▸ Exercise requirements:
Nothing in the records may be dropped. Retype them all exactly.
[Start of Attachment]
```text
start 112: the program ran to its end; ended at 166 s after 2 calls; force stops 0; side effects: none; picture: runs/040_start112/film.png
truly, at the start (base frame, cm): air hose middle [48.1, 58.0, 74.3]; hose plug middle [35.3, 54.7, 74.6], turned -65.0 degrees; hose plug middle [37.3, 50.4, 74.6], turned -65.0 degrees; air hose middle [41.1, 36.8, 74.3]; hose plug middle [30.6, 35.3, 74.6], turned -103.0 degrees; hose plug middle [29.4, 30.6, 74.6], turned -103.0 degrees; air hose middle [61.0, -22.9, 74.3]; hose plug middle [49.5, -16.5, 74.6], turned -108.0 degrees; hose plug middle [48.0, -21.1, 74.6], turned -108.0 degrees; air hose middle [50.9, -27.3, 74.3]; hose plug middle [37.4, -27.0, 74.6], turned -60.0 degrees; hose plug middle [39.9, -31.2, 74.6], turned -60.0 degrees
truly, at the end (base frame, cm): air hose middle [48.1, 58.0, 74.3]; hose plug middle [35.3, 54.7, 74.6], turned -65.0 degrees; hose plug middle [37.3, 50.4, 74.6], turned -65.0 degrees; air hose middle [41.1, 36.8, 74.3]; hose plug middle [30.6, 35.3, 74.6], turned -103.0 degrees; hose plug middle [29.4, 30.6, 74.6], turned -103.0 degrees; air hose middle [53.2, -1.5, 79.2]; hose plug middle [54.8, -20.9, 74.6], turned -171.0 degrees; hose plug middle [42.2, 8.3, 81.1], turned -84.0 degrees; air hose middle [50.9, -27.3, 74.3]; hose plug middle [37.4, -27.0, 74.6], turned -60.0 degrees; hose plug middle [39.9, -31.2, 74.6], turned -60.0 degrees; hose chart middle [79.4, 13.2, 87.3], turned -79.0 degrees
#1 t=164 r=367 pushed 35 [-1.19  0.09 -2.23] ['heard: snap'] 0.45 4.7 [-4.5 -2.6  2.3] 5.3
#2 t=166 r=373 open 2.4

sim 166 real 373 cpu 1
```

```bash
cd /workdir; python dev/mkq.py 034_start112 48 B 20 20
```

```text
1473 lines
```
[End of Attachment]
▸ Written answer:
```text
start 112: the program ran to its end; ended at 166 s after 2 calls; force stops 0; side effects: none; picture: runs/040_start112/film.png
truly, at the start (base frame, cm): air hose middle [48.1, 58.0, 74.3]; hose plug middle [35.3, 54.7, 74.6], turned -65.0 degrees; hose plug middle [37.3, 50.4, 74.6], turned -65.0 degrees; air hose middle [41.1, 36.8, 74.3]; hose plug middle [30.6, 35.3, 74.6], turned -103.0 degrees; hose plug middle [29.4, 30.6, 74.6], turned -103.0 degrees; air hose middle [61.0, -22.9, 74.3]; hose plug middle [49.5, -16.5, 74.6], turned -108.0 degrees; hose plug middle [48.0, -21.1, 74.6], turned -108.0 degrees; air hose middle [50.9, -27.3, 74.3]; hose plug middle [37.4, -27.0, 74.6], turned -60.0 degrees; hose plug middle [39.9, -31.2, 74.6], turned -60.0 degrees
truly, at the end (base frame, cm): air hose middle [48.1, 58.0, 74.3]; hose plug middle [35.3, 54.7, 74.6], turned -65.0 degrees; hose plug middle [37.3, 50.4, 74.6], turned -65.0 degrees; air hose middle [41.1, 36.8, 74.3]; hose plug middle [30.6, 35.3, 74.6], turned -103.0 degrees; hose plug middle [29.4, 30.6, 74.6], turned -103.0 degrees; air hose middle [53.2, -1.5, 79.2]; hose plug middle [54.8, -20.9, 74.6], turned -171.0 degrees; hose plug middle [42.2, 8.3, 81.1], turned -84.0 degrees; air hose middle [50.9, -27.3, 74.3]; hose plug middle [37.4, -27.0, 74.6], turned -60.0 degrees; hose plug middle [39.9, -31.2, 74.6], turned -60.0 degrees; hose chart middle [79.4, 13.2, 87.3], turned -79.0 degrees
#1 t=164 r=367 pushed 35 [-1.19  0.09 -2.23] ['heard: snap'] 0.45 4.7 [-4.5 -2.6  2.3] 5.3
#2 t=166 r=373 open 2.4

sim 166 real 373 cpu 1
```

```bash
cd /workdir; python dev/mkq.py 034_start112 48 B 20 20
```

```text
1473 lines
```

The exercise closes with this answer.